A signal for Brighton's summer strategy
This move is a reminder that Brighton do not want to be purely reactive. The English market often pushes clubs to wait, negotiate late or respond to unexpected departures. Announcing an agreement early gives the staff a working base before pre-season preparation. That matters for a defensive player, because relationships and automatisms are not built in a handful of sessions.
The signing can also sharpen internal competition. Every arrival changes roles, pushes certain players to raise standards and gives the coaching staff more flexibility. Brighton have often improved by creating that healthy tension: nobody is comfortable by default, but the framework remains clear enough for competition to serve the team rather than scatter it.
Costinha's recruitment should not be read as a spectacular promise. It is a signal of continuity. Brighton continue to invest in workable profiles, with a football logic and an eye on the future. In an expensive Premier League, that discipline can remain one of the club's strongest protections.
Why this arrival is worth following
Costinha is entering an environment that can accelerate a career. Brighton offer exposure, high tactical demands and a stage on which a well-integrated player can quickly change status. But that opportunity also requires precision. The club need new signings to learn fast, because the league does not leave much room for extended trial periods.

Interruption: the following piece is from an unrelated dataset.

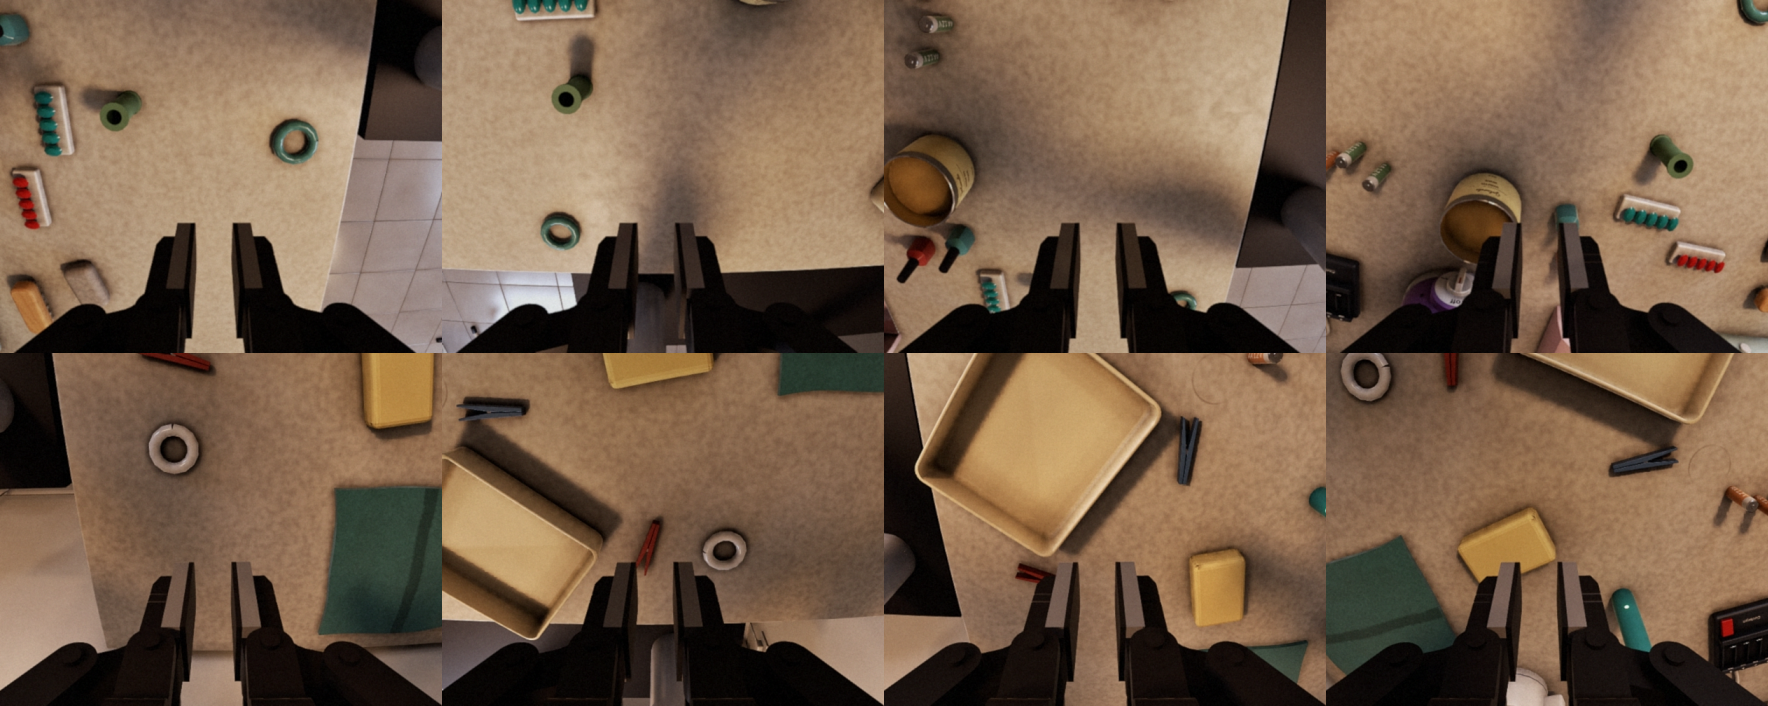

The interesting question is whether he can translate his Greek football experience into English answers. If he brings reliability, intensity and intelligent use of the ball, Brighton will have added a piece suited to their identity. If he struggles with the speed of the division, the support work around him will become central.
For now, the information is clear: Brighton have secured a defender on a long contract with room to develop. In the logic of this club, that is exactly the kind of move worth watching beyond the noise of the transfer market. The most important signings are not always the loudest on announcement day.